Victor Hugo et le spiritisme : Un temps de rémission
Par Michel Bénard
« Quand on ne croit plus au paradis, on commence à croire au mysticisme. » Mircea Eliade
Ouvrage poétique majeur dans l’œuvre de Victor Hugo, – Les Contemplations – placé sous le thème de la mort, fut composé en deux époques – autrefois et aujourd’hui – et dédié à sa fille Léopoldine, dramatiquement disparue par noyade en 1843. Ce recueil aurait été bien incomplet sans les séances de spiritisme associées aux tables tournantes ou parlantes, comme on disait à cette époque ayant eu un fort engouement pour le spiritisme, dont le Grand Maître était Allan Kardec.
Victor Hugo – encore très affecté par la disparition de Léopoldine, et qui était d’un esprit très romantique, à l’instar de Chateaubriand – fort de sa logique, était très sceptique quant à la reconnaissance de tous les phénomènes paranormaux ou liés au spiritisme.
Mais finalement, il finira par entendre la voix de « la bouche d’ombre » qui lui parviendra et lui permettra d’entrer en contact avec sa fille – la grande absente.
Expulsé de France pour avoir écrit « Napoléon le Petit », il s’exila sur l’Île de Jersey, en 1852.
En Septembre 1853 il invita des amis, dont la poétesse et femme de lettres de renom, Delphine de Girardin, qui prétendait savoir faire parler les tables, courant très en vogue dans les salons mondains ou littéraires. Ce phénomène de société venait des États-Unis, sous l’influence des sœurs Fox.
Notons que cette visite de Delphine Girardin bouleversa à jamais la vie de Victor Hugo.
Très réservé au départ, Victor Hugo finit par s’associer aux séances de spiritisme avec ses amis.
(1804-1855)
Peinture de Louis Hersent
pseudonyme d’Hippolyte Léon Denizard Rivail,
fondateur du spiritisme
Les débuts furent infructueux, le groupe était le plus souvent composé de Delphine de Girardin, d’Auguste Vacquerie, de Madame Victor Hugo, de François-Victor Hugo, du général Flô et de Charles Hugo élément clé car, paraît-il, il était un excellent médium. D’autres amis participaient occasionnellement aux séances.
Cependant la séance du 11 Septembre 1853 marqua à jamais, tel un fer rouge, Victor Hugo car le premier esprit qui se manifesta était celui de Léopoldine… Vous pouvez imaginer le choc, l’émotion, les larmes.

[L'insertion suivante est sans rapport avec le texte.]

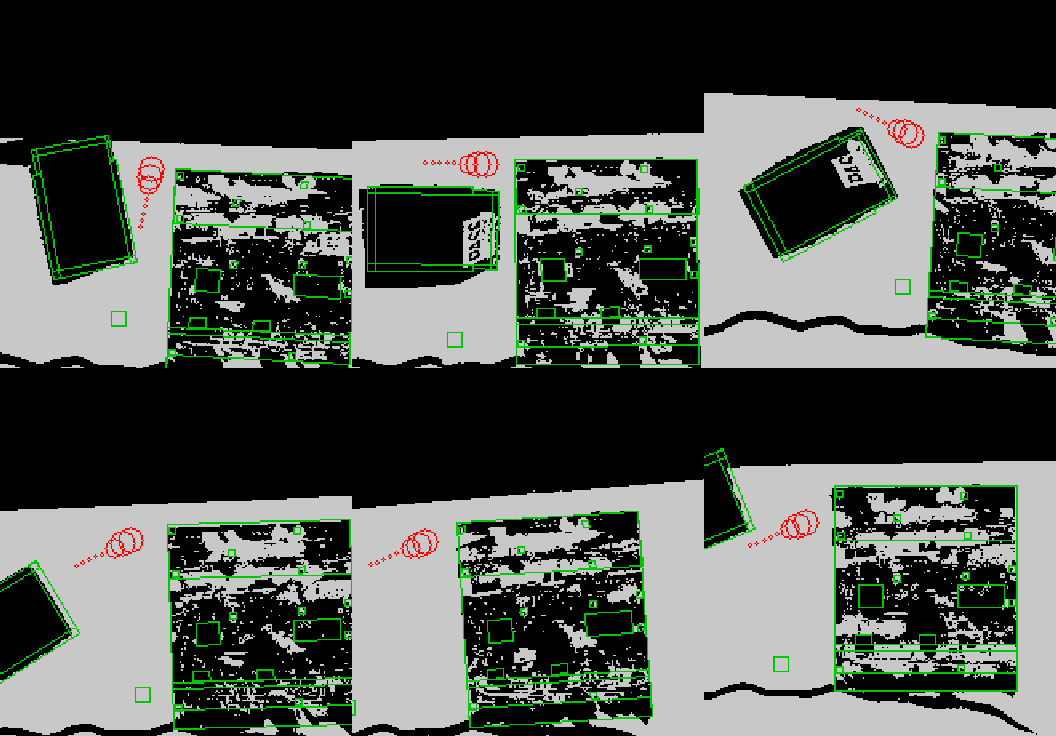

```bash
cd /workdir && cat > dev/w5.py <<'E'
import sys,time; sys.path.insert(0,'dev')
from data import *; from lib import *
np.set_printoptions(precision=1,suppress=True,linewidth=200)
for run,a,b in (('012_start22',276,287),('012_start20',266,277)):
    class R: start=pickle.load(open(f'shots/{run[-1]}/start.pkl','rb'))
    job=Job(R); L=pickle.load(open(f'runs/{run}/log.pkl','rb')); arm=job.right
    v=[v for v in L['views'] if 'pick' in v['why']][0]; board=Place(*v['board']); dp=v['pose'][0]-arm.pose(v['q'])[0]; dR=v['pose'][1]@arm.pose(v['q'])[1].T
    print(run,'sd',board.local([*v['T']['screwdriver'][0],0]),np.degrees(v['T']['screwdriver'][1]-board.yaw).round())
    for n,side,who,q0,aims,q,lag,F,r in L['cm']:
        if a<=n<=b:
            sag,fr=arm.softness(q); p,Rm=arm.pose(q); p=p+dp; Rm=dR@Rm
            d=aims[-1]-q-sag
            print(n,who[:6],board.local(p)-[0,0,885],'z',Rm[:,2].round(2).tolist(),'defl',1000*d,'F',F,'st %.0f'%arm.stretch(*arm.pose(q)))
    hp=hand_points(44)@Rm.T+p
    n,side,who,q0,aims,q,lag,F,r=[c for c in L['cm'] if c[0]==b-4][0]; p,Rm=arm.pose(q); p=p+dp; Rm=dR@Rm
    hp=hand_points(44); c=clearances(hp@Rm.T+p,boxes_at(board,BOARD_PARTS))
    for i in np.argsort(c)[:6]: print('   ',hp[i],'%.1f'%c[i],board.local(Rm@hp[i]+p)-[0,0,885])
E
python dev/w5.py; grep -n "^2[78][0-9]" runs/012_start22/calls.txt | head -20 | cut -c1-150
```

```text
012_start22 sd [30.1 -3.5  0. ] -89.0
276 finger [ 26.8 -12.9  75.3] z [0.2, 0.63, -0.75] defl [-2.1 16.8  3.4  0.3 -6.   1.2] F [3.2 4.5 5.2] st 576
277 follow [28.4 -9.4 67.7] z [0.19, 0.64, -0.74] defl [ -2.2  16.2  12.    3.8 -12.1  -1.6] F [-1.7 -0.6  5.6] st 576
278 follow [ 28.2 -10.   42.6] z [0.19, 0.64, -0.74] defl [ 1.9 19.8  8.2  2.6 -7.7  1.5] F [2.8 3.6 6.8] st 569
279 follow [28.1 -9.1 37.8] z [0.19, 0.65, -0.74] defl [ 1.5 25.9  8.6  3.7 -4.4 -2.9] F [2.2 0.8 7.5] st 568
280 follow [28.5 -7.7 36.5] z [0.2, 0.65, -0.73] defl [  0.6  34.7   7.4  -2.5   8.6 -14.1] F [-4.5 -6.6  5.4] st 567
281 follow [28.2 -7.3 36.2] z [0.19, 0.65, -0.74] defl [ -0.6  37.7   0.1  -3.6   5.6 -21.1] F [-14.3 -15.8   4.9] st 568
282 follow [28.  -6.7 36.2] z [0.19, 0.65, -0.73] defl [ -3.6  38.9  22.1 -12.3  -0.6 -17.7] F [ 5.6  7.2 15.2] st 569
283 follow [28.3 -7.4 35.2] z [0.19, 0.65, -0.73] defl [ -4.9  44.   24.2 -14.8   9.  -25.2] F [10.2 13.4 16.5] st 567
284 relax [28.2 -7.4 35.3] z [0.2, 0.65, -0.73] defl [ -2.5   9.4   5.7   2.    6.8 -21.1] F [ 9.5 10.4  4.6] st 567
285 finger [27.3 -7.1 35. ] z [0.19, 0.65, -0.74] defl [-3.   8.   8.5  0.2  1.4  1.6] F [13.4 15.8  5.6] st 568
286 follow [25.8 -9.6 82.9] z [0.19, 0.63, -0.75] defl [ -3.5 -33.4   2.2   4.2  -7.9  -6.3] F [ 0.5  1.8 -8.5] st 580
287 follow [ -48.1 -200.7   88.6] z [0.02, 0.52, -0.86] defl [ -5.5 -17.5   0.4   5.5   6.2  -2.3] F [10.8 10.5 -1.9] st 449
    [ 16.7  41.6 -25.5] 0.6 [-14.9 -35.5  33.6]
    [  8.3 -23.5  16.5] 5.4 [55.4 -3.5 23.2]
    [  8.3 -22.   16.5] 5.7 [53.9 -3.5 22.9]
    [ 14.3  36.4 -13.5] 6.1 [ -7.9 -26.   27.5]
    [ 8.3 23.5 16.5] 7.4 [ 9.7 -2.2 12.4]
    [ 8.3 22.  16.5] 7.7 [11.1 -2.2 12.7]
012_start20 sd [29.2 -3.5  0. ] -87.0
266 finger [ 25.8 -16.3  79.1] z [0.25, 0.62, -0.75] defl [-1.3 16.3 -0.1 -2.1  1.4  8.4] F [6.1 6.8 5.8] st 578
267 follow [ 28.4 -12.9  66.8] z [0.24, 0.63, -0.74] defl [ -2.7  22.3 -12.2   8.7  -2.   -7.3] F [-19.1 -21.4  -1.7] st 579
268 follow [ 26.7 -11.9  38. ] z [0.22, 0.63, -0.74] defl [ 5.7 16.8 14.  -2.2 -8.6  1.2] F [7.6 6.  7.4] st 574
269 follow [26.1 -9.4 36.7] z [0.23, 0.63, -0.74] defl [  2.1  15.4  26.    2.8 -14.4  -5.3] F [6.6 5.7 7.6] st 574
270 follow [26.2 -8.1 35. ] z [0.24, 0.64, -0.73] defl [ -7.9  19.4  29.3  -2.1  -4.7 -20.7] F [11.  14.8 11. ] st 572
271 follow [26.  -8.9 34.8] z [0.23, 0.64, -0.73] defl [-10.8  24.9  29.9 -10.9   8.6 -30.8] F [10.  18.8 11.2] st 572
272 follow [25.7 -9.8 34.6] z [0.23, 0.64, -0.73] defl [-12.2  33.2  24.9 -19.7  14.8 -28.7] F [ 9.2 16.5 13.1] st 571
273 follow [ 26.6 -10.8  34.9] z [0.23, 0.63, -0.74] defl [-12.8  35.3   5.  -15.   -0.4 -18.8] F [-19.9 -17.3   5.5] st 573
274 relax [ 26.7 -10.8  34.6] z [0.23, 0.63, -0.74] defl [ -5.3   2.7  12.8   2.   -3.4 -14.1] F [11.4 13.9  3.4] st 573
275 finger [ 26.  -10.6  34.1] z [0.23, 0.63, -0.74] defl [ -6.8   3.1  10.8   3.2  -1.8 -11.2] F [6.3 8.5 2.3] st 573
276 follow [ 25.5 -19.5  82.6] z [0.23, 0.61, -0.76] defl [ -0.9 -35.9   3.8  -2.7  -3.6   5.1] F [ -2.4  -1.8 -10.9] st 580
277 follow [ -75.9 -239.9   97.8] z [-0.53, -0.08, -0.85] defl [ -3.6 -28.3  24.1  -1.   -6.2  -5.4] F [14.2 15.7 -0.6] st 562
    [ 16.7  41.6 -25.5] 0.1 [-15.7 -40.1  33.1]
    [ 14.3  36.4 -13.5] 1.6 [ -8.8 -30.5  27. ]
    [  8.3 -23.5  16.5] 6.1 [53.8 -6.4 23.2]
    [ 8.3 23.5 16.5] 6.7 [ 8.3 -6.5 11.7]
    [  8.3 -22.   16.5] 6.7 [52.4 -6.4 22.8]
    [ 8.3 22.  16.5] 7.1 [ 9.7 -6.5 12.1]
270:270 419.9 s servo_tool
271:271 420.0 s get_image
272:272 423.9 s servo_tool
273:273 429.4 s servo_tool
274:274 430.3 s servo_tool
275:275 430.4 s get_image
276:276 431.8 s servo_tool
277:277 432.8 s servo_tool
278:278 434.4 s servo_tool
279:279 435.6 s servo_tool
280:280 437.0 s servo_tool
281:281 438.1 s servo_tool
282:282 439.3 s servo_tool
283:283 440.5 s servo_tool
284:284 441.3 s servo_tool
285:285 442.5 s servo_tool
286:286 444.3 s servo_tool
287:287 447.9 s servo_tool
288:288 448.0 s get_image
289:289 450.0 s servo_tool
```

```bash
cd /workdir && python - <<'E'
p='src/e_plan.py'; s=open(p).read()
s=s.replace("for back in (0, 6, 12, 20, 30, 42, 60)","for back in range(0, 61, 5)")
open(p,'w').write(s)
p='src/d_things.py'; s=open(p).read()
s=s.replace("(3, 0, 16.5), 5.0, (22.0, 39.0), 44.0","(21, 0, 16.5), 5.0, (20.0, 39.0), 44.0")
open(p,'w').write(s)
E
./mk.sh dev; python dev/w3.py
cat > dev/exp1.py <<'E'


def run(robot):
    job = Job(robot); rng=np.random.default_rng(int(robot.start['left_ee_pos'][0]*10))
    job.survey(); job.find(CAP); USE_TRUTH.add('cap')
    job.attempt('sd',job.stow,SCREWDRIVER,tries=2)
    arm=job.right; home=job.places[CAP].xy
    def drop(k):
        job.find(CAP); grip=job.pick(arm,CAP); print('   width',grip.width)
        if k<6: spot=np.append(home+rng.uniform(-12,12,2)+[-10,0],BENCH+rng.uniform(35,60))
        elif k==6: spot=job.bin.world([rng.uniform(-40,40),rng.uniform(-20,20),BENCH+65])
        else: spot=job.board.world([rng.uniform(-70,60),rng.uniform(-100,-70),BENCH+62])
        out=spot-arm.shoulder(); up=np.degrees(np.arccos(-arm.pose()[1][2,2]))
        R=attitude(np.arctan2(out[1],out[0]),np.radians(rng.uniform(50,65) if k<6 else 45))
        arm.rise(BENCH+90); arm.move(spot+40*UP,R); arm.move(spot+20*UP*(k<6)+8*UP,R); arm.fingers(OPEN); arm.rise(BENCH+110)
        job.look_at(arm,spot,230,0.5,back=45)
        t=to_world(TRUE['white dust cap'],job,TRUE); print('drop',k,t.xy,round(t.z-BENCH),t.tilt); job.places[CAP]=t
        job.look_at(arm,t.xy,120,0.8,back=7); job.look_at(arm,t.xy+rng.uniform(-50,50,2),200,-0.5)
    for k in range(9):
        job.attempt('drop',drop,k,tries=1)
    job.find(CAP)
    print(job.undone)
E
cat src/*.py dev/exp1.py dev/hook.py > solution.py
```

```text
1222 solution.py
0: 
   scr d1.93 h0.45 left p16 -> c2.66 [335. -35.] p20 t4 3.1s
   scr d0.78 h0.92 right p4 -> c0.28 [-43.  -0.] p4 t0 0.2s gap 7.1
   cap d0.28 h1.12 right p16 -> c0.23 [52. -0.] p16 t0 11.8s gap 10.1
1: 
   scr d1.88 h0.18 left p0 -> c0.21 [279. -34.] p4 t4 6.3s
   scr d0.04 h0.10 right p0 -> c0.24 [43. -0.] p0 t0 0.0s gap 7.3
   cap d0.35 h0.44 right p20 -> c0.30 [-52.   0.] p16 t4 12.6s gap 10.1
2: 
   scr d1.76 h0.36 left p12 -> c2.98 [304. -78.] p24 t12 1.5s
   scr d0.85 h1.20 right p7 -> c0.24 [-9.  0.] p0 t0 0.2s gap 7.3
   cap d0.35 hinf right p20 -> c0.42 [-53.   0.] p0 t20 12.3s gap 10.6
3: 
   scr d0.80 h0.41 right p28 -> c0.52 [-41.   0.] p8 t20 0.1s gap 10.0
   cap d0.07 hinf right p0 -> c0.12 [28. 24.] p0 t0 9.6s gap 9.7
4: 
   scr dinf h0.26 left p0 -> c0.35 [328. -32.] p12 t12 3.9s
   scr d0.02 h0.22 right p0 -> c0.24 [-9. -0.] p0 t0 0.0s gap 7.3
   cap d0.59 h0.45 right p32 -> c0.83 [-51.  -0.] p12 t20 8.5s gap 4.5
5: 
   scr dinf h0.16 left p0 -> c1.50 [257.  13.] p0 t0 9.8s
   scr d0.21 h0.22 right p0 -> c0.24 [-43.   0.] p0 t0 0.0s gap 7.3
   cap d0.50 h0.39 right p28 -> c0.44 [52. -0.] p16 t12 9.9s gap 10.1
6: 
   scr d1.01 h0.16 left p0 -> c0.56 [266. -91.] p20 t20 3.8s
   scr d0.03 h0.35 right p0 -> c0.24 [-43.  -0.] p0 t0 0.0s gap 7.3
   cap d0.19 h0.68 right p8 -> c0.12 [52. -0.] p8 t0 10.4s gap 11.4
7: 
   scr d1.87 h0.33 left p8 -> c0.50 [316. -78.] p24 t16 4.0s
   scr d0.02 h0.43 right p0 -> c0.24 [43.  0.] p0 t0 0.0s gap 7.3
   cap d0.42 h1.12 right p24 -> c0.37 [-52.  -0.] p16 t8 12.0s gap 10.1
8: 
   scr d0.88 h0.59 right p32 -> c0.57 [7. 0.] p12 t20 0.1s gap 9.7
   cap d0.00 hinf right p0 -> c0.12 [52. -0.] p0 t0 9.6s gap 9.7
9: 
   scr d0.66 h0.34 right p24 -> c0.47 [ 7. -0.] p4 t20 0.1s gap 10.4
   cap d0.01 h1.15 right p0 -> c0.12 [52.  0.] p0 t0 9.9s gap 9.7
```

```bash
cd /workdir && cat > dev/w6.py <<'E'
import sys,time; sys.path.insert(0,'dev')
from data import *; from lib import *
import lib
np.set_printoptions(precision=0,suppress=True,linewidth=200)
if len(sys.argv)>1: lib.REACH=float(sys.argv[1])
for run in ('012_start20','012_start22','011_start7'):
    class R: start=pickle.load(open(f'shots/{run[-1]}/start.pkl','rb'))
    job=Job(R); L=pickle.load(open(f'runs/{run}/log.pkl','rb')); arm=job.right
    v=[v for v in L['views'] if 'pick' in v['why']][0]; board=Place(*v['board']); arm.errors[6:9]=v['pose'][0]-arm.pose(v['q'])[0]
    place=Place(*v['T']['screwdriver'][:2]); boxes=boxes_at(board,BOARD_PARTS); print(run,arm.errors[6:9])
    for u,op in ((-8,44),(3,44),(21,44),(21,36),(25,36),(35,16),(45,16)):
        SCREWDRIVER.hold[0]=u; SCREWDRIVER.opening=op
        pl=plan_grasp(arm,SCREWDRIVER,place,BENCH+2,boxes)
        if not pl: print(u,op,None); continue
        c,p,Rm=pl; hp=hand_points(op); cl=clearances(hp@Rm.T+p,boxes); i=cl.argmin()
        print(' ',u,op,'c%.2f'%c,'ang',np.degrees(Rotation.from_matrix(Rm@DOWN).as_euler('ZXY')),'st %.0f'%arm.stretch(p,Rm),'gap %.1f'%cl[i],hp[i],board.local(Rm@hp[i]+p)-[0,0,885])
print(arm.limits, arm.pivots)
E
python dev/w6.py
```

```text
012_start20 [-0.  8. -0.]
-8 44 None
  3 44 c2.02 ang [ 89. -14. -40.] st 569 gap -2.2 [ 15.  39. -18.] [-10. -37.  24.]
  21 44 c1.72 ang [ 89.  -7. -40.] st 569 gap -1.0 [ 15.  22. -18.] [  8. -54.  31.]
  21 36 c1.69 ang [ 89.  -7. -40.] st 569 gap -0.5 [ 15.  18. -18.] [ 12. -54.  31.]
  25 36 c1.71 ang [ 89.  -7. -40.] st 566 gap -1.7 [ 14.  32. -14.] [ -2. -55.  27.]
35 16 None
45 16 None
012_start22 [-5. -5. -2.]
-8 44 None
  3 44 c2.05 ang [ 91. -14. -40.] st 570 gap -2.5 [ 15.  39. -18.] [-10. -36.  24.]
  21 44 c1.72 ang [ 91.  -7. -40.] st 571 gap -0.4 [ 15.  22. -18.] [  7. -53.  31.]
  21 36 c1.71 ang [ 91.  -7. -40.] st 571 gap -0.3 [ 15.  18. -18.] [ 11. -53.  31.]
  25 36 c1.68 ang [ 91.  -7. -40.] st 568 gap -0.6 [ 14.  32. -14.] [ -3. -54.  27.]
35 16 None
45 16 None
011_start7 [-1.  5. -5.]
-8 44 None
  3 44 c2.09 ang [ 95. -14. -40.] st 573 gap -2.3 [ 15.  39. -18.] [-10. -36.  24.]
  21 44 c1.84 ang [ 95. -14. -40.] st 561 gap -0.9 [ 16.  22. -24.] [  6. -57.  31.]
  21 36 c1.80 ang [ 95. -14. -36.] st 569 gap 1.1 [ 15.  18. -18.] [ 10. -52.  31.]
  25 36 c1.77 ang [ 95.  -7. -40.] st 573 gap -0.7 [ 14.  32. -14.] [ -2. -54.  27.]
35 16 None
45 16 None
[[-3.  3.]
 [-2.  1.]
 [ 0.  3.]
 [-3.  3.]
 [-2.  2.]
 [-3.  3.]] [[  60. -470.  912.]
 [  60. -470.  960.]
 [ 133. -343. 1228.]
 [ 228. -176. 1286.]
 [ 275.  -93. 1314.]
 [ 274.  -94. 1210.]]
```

Les séances de spiritisme se multiplièrent, allant de surprise en surprise. C’est ainsi qu’au fil du temps le groupe conversera – ou, plutôt, communiquera – avec de célèbres et insolites personnages, que je soulignerai succinctement plus tard. Libre à chacun d’y croire ou pas, mais il sera impossible de mettre en doute la parole des participants car un procès-verbal étoffé de chaque séance était tenu, consigné avec une grande précision et maints détails, très étonnants parfois et crédibles, car certaines réponses des esprits étaient dans les faits indiscutables de précisions et de vérité.
A partir de là, Victor Hugo fut convaincu de la survivance de l’âme.
Tous les procès-verbaux détaillés sont consignés avec une grande minutie et sérieux dans des carnets intitulés – Chez Victor Hugo les tables tournantes de Jersey – hélas seuls deux spécimens ont été sauvés, les autres furent perdus ou détruits ?
Un ouvrage très sérieux du docteur Jean de Mutigny évoque « Victor Hugo et le spiritiste » et l’engouement que cette pratique engendra alors que Victor Hugo initialement était très réservé, voire distant. Mais les révélations imparables de ces séances d’occultisme conquirent notre poète au plus haut degré.
Quant à Juliette Drouet – qui, elle aussi, était à Jersey, sa confidente, son amour, sa secrétaire, sa compagne d’ombre – ne cautionnait absolument pas cet engouement : – Quant à vos diableries, j’y vois pour l’avenir plus d’inconvénient que de plaisir, quelles que soient d’ailleurs vos convictions personnelles…/… –
Victor Hugo persiste : – Pourquoi nier l’évidence ? Oui il est naturel que les esprits existent –
Il est bon de savoir que les expériences de ses entretiens avec l’au-delà durèrent deux ans, de 1853 à 1855, où ensuite Victor Hugo prit un peu de distance avec ces discussions.
Néanmoins, ces deux années durant, Victor Hugo et ses complices interrogèrent intensément les esprits et les plus surprenants vinrent à eux en raison, sans doute, de la présence du poète.
Toutefois, ici, nous ne pourrons pas les créditer d’usurpation, car l’esprit de Léopoldine est venu aussi et là Victor Hugo était tellement proche de sa fille, que l’on ne peut même pas soupçonner une quelconque usurpation.
On disait la maison de Terrace Marine hantée et parfois il était possible d’y apercevoir trois étranges âmes désincarnées : une Dame Noire, une Dame Grise et une Dame Blanche dont les spectres rôdaient autour de la villa. Mais qui étaient ces trois femmes ? Ces entités errantes ?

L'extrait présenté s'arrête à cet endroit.